Abstract

Abstract Natural killer (NK) cells are innate lymphoid cells critical for host defense against viral infection and malignant transformation. NK cells exhibit innate immunologic memory in response to specific haptens, viruses, or combined cytokine pre-activation. Human cytokine-induced memory-like NK cells, generated by overnight pre-activation with IL-12, IL-15, and IL-18, respond more robustly to numerous stimuli (including leukemia target cells) for weeks to months following the initial activation. The mechanisms responsible for the enhanced effector function of human memory-like NK cells are poorly understood. We hypothesized that memory-like NK cell differentiation alters the balance of signal integration downstream of activating and inhibitory receptors.
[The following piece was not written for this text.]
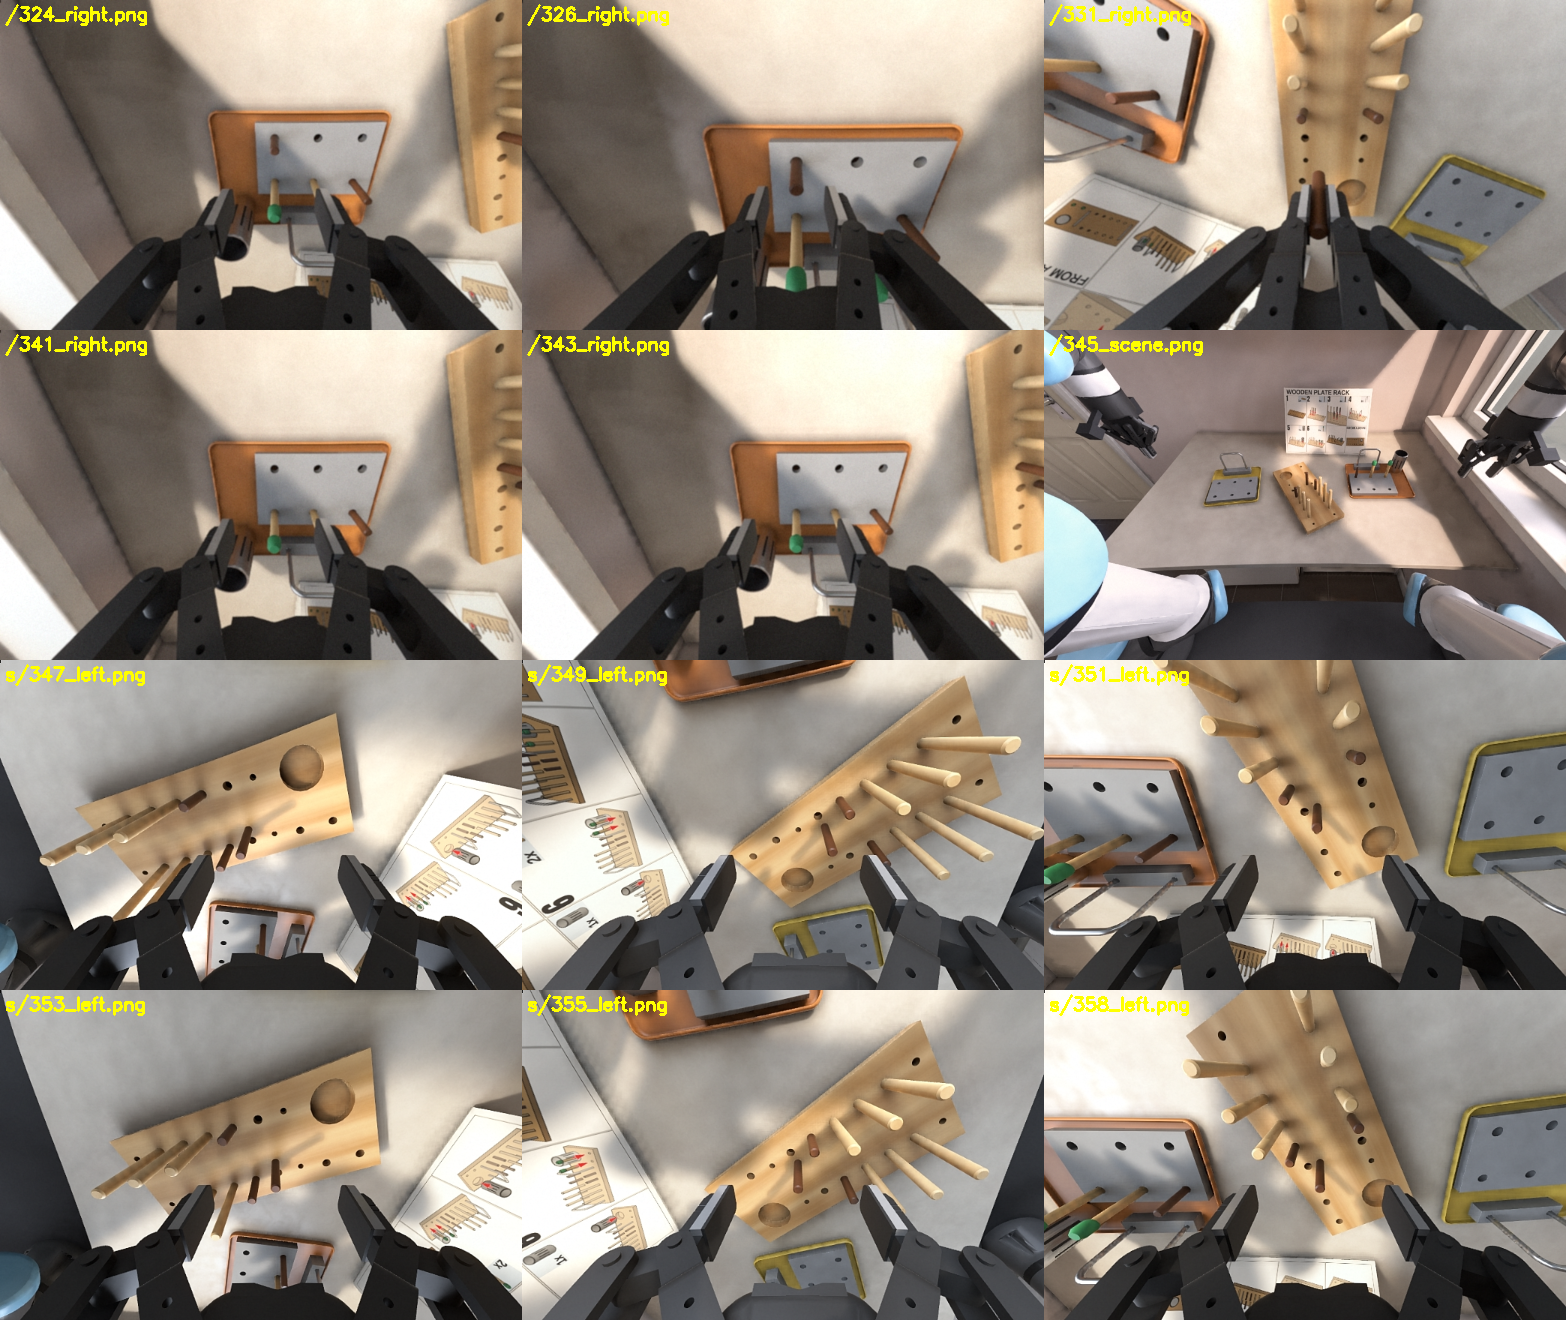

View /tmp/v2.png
NK cells achieve functional competence through self-MHC class I interactions (licensing) during maturation; if this does not occur, NK cells remain anergic. We tested this hypothesis using normal donors with licensed and unlicensed NK cell populations. We observed that cytokine pre-activation increases IFN-γ production by both licensed and unlicensed NK cells in response to tumor targets, activating receptor (FcγRIIIa) ligation, or cytokine stimulation. In fact, in response to cytokine stimulation, memory-like NK cells produce significantly more IFN-γ than controls with no impact of licensing. We observed no difference in the expression level of several signaling adaptor molecules or in phospho-signaling downstream of FcγRIIIa ligation in memory-like vs. control NK cells. We are currently investigating epigenetic modification of the IFN-γ gene locus in memory-like NK cells as a potential mechanism for their enhanced function; updated results will be presented.